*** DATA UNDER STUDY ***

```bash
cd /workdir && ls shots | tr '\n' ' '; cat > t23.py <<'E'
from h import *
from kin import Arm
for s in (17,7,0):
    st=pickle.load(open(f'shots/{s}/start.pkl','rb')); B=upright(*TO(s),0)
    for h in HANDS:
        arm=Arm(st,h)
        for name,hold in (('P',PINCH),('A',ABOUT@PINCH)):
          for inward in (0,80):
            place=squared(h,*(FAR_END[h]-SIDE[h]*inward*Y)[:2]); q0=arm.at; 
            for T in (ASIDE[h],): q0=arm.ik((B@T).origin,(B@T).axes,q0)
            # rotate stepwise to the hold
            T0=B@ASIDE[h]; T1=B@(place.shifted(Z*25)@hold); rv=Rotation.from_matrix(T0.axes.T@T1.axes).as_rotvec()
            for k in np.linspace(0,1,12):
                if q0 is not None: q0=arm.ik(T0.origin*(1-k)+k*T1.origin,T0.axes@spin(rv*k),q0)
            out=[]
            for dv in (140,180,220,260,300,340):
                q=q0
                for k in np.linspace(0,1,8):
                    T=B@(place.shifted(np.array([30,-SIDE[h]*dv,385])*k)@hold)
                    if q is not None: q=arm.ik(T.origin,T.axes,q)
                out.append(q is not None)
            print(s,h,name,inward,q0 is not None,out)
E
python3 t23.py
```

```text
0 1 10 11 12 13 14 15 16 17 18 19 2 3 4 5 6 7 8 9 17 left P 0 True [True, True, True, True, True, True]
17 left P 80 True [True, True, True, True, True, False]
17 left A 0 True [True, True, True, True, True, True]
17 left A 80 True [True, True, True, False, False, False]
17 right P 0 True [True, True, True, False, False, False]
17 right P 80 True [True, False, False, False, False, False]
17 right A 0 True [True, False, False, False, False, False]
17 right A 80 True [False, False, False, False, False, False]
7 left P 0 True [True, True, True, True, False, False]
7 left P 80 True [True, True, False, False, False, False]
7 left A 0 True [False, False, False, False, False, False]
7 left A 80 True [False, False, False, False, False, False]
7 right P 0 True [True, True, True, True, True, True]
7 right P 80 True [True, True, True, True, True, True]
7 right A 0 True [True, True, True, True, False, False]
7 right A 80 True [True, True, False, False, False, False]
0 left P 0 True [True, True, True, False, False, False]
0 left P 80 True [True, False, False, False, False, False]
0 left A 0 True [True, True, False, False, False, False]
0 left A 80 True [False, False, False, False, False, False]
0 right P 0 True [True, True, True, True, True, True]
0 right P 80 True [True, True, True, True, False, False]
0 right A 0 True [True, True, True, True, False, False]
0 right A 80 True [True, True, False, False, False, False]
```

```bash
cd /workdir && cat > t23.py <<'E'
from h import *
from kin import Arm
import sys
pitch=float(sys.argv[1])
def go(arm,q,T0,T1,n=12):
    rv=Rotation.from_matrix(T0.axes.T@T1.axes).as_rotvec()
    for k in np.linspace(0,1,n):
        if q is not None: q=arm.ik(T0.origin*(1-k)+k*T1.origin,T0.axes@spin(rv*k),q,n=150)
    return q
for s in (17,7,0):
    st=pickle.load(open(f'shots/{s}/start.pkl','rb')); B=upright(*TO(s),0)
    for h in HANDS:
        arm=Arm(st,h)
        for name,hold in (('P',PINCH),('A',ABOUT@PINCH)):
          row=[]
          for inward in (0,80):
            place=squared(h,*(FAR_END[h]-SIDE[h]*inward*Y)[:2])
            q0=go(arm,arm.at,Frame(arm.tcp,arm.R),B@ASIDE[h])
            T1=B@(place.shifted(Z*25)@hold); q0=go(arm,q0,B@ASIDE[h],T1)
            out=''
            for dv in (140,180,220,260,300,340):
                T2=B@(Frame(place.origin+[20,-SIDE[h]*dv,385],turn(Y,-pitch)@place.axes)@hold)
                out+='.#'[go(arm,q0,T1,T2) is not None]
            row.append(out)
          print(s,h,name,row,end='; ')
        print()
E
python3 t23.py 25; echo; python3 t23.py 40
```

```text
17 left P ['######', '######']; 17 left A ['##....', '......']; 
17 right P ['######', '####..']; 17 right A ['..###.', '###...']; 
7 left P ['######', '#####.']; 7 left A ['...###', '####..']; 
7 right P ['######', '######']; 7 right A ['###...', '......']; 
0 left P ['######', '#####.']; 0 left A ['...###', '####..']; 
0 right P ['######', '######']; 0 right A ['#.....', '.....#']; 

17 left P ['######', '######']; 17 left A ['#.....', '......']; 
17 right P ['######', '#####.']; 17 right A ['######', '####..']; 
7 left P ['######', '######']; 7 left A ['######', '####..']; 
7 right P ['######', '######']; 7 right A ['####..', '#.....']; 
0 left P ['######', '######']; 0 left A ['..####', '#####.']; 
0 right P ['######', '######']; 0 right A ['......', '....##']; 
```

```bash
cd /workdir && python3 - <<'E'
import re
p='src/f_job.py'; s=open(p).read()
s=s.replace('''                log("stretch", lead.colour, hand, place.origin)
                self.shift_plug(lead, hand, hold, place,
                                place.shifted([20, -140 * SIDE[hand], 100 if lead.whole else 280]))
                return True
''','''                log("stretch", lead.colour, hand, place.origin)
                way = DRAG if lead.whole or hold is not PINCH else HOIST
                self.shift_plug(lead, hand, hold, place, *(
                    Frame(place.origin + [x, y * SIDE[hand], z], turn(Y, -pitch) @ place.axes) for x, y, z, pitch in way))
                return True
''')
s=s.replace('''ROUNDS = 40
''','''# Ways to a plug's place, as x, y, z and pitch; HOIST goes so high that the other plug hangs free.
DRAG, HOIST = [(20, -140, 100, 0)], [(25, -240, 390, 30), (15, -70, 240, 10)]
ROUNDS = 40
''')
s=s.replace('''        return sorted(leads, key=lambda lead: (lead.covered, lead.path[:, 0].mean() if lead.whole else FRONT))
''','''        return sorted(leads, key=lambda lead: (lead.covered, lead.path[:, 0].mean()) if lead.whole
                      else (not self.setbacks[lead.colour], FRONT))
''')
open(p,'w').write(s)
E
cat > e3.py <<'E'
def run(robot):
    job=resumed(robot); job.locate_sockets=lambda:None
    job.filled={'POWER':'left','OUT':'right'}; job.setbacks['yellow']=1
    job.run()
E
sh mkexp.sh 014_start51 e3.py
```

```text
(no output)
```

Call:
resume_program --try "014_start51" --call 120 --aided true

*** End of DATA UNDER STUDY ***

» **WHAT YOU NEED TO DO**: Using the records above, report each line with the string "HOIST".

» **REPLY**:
                way = DRAG if lead.whole or hold is not PINCH else HOIST
''','''# Ways to a plug's place, as x, y, z and pitch; HOIST goes so high that the other plug hangs free.
DRAG, HOIST = [(20, -140, 100, 0)], [(25, -240, 390, 30), (15, -70, 240, 10)]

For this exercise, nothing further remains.